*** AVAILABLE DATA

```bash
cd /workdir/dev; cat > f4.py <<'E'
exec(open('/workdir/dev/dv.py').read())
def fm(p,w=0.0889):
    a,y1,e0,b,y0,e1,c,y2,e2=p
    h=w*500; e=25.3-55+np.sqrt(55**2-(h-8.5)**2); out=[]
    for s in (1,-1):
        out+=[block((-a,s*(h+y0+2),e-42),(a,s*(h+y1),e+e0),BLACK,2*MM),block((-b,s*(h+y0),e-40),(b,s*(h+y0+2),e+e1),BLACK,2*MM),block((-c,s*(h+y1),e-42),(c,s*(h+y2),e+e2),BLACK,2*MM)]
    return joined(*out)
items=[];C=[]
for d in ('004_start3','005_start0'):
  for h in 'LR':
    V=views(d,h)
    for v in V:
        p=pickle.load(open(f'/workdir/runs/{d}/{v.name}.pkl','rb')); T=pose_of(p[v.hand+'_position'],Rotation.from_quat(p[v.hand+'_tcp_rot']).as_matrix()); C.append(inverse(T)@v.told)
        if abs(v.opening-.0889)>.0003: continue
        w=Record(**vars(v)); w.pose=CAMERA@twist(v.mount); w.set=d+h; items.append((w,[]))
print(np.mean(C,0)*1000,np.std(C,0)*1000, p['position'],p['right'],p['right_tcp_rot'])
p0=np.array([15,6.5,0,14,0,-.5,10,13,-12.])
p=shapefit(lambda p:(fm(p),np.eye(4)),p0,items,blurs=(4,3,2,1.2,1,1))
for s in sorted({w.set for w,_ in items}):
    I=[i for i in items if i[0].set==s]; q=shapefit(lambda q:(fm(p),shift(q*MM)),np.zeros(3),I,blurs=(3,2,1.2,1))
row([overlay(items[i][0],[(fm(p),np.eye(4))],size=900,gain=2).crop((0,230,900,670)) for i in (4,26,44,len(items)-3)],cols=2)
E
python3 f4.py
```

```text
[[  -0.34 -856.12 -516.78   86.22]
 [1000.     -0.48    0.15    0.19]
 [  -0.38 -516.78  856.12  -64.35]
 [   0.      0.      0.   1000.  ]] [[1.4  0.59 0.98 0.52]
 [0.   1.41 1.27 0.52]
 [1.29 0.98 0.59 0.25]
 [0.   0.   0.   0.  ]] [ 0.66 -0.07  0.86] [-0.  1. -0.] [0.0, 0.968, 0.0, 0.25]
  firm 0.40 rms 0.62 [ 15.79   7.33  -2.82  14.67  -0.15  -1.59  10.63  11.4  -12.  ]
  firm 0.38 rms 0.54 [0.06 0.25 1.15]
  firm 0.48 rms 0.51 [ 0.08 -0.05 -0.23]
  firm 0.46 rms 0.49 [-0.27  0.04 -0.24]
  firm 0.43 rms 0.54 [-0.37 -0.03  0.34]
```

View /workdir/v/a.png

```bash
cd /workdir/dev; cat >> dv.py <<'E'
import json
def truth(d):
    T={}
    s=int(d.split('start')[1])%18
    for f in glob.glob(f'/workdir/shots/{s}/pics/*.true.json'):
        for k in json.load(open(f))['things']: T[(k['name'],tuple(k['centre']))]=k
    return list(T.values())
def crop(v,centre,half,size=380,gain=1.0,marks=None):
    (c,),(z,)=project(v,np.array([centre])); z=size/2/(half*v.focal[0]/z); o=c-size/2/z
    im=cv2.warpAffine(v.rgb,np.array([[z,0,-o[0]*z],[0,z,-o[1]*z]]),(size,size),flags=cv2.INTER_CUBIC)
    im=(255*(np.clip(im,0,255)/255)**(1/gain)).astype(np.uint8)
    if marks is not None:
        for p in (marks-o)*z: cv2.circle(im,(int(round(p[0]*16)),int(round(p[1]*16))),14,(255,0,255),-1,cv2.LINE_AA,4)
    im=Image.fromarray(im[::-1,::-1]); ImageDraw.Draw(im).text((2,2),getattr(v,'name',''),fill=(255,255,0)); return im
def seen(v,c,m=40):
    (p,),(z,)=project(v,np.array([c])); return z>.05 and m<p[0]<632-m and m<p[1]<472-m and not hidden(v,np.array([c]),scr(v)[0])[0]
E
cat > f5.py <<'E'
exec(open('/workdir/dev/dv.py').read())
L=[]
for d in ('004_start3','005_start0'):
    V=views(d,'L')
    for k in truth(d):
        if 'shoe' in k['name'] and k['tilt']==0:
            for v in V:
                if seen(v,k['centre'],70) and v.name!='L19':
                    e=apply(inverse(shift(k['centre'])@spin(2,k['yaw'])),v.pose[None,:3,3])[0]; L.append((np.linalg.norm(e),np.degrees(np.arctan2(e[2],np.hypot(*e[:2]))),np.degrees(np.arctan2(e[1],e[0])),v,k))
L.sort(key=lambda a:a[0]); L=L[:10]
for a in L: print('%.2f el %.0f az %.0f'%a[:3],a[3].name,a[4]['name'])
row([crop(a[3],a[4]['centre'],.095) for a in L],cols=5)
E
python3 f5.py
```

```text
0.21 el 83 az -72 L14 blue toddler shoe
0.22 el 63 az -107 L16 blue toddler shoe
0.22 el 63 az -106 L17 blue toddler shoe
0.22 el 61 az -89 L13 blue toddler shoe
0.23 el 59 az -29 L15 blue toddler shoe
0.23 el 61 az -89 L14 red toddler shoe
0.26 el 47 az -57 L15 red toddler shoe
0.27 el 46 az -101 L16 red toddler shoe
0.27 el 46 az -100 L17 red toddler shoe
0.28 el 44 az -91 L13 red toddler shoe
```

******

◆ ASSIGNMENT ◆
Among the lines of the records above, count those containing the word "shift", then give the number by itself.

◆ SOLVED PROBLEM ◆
2